4.5 Actuarial Equivalence. To the extent applicable, the benefits payable to any person under the Plan shall be determined by applying the appropriate interest rate and other actuarial assumptions set forth in the Pension Plan.

4.6 Time and Form of Payment.

 

  (a) The Benefit of a Participant shall become payable upon the later of the occurrence of the first day of the month following the Participant’s Termination of Employment or, in the case of a Baxter Participant who was a participant in the Baxter SERP prior to December 31, 2008, and elected a specified payment date under the Baxter SERP, such elected date (in either case, the “Commencement Date”). Such Benefit shall be paid in the following form:

 

  (i) If the actuarial present value of the Benefit as of the Commencement Date does not exceed $50,000, the Benefit shall be paid in a lump sum equal to the actuarial present value, which payment shall be in full satisfaction of the Participant’s right to the Benefit. Such payment shall be made not later than 90 days following the Commencement Date, subject to paragraph (d). For purposes of determining whether the present value of the Benefit exceeds $50,000, any Special Supplemental Benefit shall be included if and only if the terms of the agreement creating the Special Supplemental Benefit provided for the Special Supplemental Benefit to be paid at the same time and in the same form as the remainder of the Benefit not later the date the Participant first had a legally binding right to the Special Supplemental Benefit, and in such event the Special Supplemental Benefit shall be included notwithstanding any change in the terms of the Special Supplemental Benefit after such date.
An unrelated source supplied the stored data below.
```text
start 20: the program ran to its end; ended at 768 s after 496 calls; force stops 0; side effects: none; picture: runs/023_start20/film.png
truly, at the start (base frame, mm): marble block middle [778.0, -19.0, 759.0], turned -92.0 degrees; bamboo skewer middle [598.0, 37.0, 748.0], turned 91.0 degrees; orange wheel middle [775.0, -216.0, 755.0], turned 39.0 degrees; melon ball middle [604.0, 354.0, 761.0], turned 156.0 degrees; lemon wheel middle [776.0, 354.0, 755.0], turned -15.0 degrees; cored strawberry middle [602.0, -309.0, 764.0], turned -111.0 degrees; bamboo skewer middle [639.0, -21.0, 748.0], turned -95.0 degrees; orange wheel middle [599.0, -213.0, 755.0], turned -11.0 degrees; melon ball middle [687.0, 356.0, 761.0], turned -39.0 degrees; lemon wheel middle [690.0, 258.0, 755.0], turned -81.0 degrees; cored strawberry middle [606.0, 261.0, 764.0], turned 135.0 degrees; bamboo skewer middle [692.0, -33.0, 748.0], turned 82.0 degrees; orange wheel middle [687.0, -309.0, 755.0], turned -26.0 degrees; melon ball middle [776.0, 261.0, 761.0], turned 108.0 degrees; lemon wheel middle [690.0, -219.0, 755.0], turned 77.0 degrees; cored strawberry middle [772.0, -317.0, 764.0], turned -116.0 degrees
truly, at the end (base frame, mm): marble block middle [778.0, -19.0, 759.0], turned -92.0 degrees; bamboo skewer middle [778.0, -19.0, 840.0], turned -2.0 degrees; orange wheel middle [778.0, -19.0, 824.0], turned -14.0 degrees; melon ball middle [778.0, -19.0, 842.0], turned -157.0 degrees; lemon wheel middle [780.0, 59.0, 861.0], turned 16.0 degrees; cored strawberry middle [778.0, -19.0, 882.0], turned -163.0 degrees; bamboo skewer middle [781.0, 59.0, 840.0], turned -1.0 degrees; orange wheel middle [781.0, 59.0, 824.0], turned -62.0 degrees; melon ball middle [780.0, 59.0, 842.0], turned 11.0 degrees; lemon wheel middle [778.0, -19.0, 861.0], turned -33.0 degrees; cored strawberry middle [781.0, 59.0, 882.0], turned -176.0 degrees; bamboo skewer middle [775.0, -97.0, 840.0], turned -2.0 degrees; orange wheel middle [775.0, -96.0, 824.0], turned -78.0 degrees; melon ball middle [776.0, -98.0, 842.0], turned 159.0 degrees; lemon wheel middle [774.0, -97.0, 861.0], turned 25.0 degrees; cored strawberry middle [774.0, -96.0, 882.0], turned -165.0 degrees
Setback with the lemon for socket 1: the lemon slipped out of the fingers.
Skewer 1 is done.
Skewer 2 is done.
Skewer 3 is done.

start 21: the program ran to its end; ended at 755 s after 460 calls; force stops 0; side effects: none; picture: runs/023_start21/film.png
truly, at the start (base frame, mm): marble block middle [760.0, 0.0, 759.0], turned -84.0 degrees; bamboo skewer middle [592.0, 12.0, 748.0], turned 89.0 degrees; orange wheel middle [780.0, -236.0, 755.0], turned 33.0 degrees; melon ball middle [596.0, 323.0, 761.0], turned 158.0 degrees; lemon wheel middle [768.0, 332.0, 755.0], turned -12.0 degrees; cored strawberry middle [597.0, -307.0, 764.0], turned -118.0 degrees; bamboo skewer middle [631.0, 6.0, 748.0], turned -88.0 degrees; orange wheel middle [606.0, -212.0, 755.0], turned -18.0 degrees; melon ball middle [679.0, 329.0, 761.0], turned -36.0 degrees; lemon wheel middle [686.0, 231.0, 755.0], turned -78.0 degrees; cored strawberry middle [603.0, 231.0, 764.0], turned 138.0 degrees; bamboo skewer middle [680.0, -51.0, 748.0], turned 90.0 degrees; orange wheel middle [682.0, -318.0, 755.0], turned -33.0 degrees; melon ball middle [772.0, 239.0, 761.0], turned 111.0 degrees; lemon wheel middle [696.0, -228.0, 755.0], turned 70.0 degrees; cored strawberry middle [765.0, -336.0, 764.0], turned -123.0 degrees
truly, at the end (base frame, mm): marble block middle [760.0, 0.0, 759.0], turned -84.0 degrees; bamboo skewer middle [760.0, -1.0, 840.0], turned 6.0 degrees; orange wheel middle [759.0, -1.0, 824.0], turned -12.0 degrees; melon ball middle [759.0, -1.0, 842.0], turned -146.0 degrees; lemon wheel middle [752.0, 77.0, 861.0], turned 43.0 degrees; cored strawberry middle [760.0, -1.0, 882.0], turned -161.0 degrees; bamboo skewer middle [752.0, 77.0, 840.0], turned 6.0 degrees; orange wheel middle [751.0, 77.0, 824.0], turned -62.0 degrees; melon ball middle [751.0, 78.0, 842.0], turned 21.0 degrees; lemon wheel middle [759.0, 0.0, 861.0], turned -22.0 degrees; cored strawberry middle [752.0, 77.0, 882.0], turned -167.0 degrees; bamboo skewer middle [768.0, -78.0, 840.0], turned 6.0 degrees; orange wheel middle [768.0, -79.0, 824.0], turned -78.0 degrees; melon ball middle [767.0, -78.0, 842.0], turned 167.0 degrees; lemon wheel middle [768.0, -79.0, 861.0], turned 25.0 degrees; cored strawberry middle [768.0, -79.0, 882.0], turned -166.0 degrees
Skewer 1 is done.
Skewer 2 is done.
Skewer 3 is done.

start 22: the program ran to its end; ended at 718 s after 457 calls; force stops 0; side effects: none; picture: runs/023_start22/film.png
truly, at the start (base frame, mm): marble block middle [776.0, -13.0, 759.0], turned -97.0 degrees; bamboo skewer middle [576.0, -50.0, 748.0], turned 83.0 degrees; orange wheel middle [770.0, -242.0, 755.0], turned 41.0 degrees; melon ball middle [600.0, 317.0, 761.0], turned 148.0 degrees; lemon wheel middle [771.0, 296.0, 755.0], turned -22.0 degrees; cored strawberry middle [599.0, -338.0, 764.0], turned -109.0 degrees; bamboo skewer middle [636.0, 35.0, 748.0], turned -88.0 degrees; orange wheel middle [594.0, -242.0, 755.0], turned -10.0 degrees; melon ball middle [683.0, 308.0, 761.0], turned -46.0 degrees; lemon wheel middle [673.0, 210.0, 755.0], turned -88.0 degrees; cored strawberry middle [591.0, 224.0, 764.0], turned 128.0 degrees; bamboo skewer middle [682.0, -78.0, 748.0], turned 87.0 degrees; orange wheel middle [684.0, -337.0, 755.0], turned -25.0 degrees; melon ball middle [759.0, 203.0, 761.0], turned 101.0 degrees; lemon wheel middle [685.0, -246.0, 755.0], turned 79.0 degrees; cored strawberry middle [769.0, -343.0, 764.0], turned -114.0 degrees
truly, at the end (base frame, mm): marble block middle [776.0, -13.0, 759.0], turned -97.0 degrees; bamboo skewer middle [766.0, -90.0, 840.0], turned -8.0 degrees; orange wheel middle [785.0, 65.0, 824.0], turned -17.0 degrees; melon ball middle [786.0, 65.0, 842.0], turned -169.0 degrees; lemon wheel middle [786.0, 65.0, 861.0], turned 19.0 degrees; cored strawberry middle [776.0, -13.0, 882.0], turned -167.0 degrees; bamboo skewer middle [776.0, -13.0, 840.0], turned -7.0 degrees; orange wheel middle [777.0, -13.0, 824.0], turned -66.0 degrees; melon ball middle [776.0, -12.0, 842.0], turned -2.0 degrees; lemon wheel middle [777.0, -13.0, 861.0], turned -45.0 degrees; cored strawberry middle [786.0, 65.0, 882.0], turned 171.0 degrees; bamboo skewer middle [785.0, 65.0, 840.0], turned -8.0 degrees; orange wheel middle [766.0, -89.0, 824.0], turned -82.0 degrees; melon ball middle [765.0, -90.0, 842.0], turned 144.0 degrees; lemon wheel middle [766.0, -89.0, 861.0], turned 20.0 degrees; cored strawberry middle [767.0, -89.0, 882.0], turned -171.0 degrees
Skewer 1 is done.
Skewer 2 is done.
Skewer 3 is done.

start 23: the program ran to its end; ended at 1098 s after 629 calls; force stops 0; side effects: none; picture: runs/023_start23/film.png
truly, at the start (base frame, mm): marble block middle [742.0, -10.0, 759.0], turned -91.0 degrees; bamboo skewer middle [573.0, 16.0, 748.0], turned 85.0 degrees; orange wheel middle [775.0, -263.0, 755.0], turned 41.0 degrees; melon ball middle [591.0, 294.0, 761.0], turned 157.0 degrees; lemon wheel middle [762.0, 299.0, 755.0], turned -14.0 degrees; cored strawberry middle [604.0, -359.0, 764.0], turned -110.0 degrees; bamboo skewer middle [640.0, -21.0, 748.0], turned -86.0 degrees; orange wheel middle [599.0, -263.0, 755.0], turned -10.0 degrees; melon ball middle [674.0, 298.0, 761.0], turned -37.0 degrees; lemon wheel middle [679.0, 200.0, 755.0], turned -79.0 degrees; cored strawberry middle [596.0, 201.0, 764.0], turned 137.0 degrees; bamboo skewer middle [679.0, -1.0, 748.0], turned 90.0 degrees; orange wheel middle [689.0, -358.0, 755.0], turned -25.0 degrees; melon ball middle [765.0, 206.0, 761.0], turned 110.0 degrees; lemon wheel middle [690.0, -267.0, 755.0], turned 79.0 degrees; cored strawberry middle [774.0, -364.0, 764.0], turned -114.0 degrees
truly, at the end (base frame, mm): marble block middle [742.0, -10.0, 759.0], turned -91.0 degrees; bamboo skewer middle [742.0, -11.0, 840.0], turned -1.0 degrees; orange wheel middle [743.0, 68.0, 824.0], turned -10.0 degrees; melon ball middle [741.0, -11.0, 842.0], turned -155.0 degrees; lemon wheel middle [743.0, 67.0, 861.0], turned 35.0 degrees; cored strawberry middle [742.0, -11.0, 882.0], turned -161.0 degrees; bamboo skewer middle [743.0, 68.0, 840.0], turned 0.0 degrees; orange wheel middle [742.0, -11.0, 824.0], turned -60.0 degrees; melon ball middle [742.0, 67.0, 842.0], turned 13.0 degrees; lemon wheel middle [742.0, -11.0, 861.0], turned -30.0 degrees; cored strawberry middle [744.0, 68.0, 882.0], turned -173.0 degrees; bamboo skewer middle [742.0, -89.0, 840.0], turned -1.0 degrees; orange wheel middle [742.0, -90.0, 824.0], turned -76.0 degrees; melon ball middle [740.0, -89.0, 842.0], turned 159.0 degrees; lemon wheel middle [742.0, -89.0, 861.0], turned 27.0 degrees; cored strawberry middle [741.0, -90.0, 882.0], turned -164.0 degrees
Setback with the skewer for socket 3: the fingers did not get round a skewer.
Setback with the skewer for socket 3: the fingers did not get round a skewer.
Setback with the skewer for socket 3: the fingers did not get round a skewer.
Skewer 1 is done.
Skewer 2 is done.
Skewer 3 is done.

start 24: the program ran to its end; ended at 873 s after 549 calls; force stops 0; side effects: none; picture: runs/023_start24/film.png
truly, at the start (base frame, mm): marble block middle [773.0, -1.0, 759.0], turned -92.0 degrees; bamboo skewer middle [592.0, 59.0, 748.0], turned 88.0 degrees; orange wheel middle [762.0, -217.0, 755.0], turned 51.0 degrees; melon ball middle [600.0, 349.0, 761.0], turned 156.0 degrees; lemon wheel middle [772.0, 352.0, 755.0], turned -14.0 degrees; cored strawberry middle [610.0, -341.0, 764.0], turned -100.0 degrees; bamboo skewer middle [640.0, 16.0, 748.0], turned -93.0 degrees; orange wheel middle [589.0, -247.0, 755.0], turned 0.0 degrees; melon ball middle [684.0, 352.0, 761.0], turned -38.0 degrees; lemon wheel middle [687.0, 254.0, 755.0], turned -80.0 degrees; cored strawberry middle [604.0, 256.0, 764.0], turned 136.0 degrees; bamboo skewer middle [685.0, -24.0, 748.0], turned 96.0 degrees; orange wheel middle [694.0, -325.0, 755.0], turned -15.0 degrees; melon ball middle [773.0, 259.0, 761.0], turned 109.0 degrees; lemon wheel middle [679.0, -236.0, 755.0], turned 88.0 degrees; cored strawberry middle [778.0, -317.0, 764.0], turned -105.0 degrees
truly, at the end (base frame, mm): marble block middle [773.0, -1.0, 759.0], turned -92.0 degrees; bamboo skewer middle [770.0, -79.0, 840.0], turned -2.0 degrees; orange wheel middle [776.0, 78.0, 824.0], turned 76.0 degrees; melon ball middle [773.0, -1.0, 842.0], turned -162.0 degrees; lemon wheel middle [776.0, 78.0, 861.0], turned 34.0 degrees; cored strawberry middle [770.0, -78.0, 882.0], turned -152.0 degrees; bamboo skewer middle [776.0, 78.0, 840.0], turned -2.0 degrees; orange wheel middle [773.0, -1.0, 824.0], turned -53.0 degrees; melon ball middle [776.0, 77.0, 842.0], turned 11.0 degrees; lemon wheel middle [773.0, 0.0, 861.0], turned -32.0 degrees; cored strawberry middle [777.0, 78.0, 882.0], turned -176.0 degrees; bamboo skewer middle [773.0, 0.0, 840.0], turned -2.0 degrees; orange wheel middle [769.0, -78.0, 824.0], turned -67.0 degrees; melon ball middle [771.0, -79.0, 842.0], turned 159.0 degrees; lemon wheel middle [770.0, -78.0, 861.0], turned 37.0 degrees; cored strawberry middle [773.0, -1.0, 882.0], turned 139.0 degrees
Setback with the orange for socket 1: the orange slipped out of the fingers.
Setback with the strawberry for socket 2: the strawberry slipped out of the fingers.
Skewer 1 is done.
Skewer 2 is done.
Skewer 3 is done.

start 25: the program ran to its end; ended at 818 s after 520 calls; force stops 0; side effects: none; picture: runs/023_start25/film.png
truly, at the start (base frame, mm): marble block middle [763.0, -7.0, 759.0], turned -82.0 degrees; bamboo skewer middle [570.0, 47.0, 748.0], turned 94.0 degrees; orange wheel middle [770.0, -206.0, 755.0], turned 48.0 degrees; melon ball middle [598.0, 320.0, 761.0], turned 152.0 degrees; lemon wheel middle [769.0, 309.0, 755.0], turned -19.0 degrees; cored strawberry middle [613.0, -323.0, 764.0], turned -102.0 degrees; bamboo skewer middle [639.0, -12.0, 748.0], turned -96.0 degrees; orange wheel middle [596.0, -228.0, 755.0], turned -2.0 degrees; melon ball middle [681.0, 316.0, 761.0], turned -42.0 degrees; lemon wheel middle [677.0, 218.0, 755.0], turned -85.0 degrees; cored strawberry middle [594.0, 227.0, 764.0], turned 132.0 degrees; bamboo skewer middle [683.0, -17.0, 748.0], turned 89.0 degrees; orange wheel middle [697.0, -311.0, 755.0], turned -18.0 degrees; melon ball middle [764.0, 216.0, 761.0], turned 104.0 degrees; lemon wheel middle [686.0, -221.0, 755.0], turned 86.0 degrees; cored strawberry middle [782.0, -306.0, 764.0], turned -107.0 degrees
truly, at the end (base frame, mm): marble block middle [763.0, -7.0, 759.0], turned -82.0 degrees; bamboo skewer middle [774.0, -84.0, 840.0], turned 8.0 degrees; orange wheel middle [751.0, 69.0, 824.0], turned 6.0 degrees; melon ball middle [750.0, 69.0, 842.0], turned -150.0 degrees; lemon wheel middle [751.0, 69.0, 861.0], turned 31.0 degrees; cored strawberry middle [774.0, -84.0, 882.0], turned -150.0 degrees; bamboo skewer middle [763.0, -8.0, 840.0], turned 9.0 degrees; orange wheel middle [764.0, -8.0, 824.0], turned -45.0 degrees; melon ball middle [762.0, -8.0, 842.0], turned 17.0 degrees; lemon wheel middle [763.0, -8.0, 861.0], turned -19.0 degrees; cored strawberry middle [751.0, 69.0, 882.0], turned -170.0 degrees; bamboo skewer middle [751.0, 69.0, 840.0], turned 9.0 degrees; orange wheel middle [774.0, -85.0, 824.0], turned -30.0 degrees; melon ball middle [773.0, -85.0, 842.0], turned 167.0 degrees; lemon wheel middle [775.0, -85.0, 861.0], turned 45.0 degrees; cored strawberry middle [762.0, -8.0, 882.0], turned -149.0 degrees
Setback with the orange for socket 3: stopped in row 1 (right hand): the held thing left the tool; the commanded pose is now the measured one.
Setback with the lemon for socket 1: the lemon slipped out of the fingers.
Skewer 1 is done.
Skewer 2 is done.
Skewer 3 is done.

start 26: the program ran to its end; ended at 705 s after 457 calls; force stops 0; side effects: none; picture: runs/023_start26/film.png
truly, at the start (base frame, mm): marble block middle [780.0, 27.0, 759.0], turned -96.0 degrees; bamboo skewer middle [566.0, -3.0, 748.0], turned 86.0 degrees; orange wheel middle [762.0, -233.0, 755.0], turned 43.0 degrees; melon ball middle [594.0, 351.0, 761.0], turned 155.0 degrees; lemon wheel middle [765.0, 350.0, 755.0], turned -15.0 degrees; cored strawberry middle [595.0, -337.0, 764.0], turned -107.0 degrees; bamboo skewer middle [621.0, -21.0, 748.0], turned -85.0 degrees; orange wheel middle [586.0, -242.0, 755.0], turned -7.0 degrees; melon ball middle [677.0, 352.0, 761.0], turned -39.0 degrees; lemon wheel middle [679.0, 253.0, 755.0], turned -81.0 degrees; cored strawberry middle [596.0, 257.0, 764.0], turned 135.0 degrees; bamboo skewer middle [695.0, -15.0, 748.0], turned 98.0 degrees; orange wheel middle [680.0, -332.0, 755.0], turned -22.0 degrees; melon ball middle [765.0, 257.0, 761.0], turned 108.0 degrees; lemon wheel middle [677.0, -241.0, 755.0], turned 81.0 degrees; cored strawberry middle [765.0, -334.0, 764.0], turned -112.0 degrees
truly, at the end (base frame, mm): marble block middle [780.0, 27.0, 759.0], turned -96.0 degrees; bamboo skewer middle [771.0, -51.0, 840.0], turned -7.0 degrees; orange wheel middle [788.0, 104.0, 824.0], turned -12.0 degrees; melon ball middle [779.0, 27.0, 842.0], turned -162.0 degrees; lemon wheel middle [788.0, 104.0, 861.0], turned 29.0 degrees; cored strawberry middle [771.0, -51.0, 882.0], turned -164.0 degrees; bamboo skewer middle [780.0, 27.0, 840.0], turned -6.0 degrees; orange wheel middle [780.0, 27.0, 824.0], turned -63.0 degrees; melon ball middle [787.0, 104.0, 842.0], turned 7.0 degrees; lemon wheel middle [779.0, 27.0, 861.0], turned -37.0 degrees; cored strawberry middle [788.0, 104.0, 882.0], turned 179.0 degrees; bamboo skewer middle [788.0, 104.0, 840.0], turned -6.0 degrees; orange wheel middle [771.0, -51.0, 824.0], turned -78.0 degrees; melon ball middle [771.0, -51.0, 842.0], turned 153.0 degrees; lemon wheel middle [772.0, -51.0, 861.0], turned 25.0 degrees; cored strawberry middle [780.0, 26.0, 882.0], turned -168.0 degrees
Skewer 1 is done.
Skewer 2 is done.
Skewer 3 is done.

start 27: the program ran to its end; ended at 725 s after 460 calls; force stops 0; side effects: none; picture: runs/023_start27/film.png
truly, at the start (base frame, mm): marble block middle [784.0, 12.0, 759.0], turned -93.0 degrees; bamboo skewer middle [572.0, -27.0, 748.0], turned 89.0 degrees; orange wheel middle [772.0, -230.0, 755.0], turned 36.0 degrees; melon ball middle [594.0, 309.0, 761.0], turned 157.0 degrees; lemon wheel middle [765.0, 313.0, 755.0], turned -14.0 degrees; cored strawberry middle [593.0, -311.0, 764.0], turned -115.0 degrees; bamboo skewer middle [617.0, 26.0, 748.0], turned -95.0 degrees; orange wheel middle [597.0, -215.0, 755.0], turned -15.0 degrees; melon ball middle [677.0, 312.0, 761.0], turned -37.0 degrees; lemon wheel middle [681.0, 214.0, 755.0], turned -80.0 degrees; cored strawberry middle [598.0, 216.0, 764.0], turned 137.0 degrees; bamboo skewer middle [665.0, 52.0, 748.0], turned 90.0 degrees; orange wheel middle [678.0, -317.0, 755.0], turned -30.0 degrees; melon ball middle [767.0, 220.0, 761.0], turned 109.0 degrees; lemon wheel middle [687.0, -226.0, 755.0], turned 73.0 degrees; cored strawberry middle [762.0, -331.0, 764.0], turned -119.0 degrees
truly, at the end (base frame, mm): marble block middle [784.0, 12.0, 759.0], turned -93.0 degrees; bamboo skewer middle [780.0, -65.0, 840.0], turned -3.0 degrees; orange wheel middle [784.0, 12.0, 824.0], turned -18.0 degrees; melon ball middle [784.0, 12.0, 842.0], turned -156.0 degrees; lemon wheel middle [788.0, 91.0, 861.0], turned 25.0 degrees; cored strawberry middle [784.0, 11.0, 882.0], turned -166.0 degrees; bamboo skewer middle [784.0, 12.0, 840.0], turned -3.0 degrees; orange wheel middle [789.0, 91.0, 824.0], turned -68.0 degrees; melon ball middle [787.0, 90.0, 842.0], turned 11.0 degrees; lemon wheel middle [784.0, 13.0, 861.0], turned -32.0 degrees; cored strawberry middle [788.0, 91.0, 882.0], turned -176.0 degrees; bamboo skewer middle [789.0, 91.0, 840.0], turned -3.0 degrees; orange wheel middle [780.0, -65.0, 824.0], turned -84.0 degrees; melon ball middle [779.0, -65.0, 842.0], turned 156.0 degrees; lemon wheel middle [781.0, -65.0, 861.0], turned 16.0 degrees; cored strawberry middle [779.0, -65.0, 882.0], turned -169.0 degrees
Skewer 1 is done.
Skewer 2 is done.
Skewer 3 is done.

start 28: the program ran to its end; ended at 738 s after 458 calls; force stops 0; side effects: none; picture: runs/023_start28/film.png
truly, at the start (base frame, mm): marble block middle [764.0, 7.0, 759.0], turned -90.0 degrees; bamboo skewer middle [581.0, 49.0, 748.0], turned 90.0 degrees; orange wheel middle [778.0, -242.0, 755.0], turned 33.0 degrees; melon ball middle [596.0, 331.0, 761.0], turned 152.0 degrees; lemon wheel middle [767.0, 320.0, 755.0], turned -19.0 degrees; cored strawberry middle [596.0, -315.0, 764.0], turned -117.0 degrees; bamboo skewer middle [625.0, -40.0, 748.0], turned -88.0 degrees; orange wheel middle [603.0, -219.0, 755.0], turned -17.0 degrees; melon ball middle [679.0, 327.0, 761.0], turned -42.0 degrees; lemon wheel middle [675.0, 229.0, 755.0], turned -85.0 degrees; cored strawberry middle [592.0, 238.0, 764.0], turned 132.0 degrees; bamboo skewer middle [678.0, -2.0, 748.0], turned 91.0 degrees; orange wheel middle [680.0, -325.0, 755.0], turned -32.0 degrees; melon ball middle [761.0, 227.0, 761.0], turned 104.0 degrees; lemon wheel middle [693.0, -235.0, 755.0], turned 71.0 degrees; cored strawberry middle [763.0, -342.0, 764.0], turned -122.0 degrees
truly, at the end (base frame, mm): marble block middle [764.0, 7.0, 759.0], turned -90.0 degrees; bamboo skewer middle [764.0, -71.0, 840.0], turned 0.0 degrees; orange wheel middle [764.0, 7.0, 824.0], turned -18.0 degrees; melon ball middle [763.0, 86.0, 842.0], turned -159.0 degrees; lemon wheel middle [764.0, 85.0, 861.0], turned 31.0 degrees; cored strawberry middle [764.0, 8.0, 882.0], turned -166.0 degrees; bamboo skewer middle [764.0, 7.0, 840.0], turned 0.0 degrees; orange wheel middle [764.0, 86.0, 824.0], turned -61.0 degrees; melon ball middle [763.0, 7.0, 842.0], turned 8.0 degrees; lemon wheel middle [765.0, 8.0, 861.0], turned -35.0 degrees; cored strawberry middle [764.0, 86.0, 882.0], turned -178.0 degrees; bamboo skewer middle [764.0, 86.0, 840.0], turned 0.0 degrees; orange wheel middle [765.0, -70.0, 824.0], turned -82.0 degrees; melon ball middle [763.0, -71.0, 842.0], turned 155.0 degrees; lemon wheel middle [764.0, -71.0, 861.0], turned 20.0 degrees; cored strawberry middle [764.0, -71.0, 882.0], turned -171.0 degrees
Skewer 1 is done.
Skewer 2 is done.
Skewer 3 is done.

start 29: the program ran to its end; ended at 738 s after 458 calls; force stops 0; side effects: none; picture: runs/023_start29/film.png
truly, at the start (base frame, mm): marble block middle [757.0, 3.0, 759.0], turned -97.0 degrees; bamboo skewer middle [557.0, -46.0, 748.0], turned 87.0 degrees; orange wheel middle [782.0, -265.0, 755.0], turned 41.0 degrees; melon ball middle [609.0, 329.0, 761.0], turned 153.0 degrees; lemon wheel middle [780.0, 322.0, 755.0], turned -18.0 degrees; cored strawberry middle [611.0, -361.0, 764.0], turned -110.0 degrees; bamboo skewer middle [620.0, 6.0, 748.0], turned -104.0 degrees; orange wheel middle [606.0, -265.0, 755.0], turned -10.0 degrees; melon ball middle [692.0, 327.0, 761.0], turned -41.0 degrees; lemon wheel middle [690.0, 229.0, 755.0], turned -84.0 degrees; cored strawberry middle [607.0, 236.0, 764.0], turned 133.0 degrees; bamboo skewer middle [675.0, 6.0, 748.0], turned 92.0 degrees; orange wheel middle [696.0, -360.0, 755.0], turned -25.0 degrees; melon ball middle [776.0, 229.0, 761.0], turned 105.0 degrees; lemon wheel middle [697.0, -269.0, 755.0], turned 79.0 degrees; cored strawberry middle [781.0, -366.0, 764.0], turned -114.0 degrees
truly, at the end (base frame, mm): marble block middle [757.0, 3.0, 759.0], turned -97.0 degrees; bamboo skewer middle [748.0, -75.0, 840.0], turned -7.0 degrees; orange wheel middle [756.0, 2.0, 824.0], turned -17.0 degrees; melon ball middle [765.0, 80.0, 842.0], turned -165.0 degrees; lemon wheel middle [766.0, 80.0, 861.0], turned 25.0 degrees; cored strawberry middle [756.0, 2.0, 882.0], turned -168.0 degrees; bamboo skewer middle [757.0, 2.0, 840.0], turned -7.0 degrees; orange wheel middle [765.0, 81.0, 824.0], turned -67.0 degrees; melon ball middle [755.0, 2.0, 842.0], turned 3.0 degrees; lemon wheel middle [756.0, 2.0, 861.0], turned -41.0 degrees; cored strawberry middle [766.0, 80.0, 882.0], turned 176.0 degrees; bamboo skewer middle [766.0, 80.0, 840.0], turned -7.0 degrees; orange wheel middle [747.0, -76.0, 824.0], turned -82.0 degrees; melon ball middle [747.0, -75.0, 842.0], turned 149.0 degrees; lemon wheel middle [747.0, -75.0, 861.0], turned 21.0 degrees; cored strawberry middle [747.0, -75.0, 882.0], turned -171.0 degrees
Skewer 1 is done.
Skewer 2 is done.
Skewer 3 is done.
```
If the preceding sentence does not apply, the Special Supplemental Benefit shall not be included in determining whether the present value exceeds $50,000, and the provisions of this paragraph (a) shall be applied separately to the Special Supplemental Benefit.

 

  (ii) If the actuarial present value of the Benefit exceeds $50,000 as of the Commencement Date, Benefit shall be paid in a monthly life annuity of the type set forth below. The first annuity payment shall be paid, subject to paragraph (c), on the first day of the month following the first month beginning with month that includes the Commencement Date in which the Participant’s has accumulated at least 65 Points (the “Annuity Start Date.”)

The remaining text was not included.